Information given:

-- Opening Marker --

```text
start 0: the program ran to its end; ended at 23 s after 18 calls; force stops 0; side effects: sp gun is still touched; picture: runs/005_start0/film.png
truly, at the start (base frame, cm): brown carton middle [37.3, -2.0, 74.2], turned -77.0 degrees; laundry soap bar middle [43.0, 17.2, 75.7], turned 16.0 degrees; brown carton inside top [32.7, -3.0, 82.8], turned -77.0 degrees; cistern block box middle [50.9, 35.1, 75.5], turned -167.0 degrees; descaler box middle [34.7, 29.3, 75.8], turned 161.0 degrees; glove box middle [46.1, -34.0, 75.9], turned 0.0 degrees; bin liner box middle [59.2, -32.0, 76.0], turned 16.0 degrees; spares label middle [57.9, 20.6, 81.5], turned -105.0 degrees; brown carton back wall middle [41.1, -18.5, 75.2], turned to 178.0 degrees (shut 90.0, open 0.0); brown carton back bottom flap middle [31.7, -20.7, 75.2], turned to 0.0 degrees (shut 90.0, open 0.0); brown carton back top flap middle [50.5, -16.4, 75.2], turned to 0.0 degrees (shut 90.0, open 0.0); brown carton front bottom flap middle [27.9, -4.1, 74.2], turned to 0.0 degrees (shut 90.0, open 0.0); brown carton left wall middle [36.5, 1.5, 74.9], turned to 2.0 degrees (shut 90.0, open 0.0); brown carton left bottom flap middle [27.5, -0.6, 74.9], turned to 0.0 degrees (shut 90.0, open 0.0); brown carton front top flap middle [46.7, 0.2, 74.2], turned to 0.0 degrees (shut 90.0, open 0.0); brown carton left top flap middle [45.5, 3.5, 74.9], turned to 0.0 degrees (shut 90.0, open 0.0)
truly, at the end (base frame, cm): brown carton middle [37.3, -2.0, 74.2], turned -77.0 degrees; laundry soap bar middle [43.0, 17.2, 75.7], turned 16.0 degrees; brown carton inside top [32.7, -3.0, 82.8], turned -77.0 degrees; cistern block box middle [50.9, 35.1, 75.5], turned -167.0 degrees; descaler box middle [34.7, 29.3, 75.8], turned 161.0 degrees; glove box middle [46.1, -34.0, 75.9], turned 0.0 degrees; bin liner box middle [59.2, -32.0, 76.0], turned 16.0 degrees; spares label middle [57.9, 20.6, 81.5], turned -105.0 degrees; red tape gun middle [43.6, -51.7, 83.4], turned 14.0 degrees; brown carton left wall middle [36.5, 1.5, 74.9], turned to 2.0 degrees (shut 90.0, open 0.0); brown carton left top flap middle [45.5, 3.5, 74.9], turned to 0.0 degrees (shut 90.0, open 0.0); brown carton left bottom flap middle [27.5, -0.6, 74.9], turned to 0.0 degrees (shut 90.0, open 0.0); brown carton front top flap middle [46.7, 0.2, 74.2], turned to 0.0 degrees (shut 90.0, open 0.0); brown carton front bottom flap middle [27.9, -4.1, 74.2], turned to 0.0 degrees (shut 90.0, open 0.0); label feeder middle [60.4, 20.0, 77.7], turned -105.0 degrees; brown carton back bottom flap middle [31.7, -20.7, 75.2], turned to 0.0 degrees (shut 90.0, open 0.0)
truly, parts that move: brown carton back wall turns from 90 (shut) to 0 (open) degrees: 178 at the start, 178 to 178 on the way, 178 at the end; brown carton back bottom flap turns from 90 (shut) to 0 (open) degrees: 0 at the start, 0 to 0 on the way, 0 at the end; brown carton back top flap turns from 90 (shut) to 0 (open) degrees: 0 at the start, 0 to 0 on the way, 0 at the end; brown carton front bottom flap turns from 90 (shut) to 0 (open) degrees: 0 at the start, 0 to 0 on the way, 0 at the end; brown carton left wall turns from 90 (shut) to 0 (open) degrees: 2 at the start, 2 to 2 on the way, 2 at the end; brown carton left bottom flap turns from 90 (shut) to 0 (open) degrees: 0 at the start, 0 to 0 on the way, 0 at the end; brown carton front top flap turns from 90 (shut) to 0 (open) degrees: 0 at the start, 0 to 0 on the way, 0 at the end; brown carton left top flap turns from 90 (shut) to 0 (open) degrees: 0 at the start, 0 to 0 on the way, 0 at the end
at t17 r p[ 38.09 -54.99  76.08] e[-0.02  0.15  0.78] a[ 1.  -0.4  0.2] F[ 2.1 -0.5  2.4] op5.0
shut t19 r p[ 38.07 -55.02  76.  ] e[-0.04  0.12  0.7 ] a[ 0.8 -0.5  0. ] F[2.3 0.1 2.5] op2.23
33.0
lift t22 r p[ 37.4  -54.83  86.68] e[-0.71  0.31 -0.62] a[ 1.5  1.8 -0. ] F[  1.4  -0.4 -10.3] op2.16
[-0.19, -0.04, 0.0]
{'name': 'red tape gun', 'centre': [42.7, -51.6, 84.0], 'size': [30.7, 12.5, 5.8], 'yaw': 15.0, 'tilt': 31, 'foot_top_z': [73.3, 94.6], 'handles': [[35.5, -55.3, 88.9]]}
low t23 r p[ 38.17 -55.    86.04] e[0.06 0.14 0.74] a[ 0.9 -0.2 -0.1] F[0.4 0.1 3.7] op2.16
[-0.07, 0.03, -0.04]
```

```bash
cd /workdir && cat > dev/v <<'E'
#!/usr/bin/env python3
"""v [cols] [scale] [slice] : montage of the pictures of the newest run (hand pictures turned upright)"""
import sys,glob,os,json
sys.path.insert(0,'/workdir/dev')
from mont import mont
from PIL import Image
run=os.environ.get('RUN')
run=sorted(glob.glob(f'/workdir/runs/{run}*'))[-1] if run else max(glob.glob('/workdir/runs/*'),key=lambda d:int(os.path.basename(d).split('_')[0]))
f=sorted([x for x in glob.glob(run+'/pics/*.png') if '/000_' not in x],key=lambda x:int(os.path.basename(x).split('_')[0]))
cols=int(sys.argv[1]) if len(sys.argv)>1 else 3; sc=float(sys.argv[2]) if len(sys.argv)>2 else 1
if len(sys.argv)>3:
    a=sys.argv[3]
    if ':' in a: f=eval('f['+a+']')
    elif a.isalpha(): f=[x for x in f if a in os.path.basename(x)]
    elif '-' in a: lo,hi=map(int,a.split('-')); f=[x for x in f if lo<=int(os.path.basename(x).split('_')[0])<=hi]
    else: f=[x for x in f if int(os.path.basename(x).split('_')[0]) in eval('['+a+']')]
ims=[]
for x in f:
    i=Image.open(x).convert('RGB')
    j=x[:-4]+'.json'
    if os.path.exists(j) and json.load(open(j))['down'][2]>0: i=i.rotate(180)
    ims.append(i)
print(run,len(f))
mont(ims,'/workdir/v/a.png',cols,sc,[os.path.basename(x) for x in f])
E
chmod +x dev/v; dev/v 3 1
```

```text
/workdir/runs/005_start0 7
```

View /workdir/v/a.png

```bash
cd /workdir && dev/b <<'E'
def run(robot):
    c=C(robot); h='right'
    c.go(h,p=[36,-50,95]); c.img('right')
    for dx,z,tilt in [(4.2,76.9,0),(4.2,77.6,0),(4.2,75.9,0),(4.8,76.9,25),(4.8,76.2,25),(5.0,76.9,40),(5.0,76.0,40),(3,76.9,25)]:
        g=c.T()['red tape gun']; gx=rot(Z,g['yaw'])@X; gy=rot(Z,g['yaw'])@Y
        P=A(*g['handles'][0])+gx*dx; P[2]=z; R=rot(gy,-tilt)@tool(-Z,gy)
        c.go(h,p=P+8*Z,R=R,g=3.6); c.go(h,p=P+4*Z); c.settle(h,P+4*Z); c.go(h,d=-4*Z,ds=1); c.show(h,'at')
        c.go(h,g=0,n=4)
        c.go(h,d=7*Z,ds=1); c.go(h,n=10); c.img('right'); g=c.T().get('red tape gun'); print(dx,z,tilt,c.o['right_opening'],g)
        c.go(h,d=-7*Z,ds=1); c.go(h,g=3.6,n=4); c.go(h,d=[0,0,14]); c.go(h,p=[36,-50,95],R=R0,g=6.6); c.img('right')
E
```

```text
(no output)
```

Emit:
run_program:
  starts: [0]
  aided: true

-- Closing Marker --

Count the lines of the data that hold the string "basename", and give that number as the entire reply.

6